Ces réunions décisives, qui devaient marquer le lancement de la nouvelle mandature des communes, sont désormais renvoyées à une date ultérieure non encore communiquée par les autorités. Les modalités d’organisation seront précisées en temps voulu, indique le communiqué.
L’annonce intervient après plusieurs changements de calendrier. Les premières réunions avaient d’abord été programmées du 2 au 4 septembre, puis reportées aux 10, 11 et 12 septembre 2025 avant de connaître un nouveau report pour les 17-19 septembre.
Selon les sources officielles, ce report vise à « garantir un processus transparent, inclusif et conforme aux textes en vigueur », tout en assurant la convocation effective de tous les conseillers municipaux élus en juillet dernier.

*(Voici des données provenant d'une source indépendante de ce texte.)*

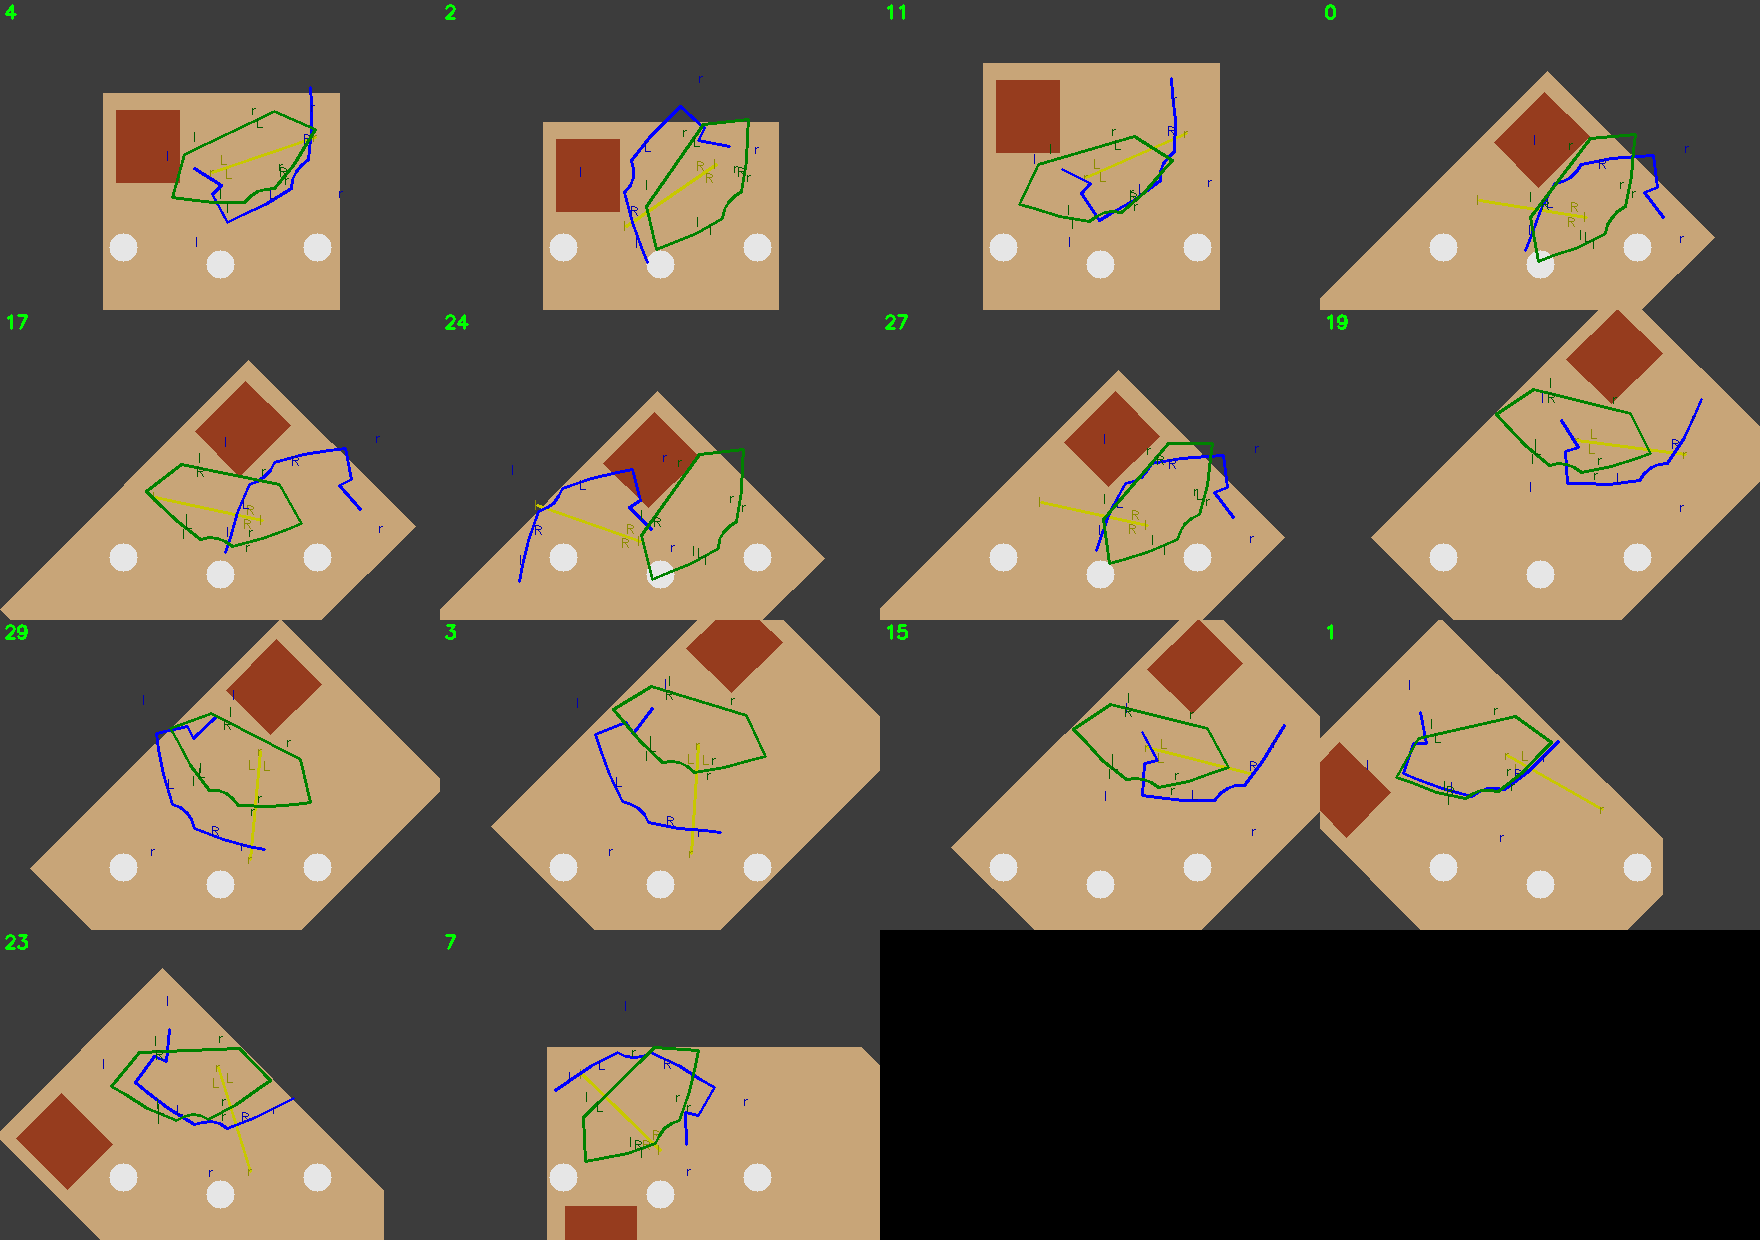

Il faut rappeler que les résultats définitifs des élections municipales du 17 juillet 2025 ont été proclamés le 6 août par la Chambre administrative de la Cour suprême.
Ce report soulève néanmoins des interrogations dans l’opinion publique, certains évoquant des tractations politiques difficiles, notamment en lien avec la répartition des exécutifs municipaux, dans un contexte où le parti au pouvoir, l’Union pour la République (UNIR), est crédité d’une domination quasi certaine sur une majorité des communes.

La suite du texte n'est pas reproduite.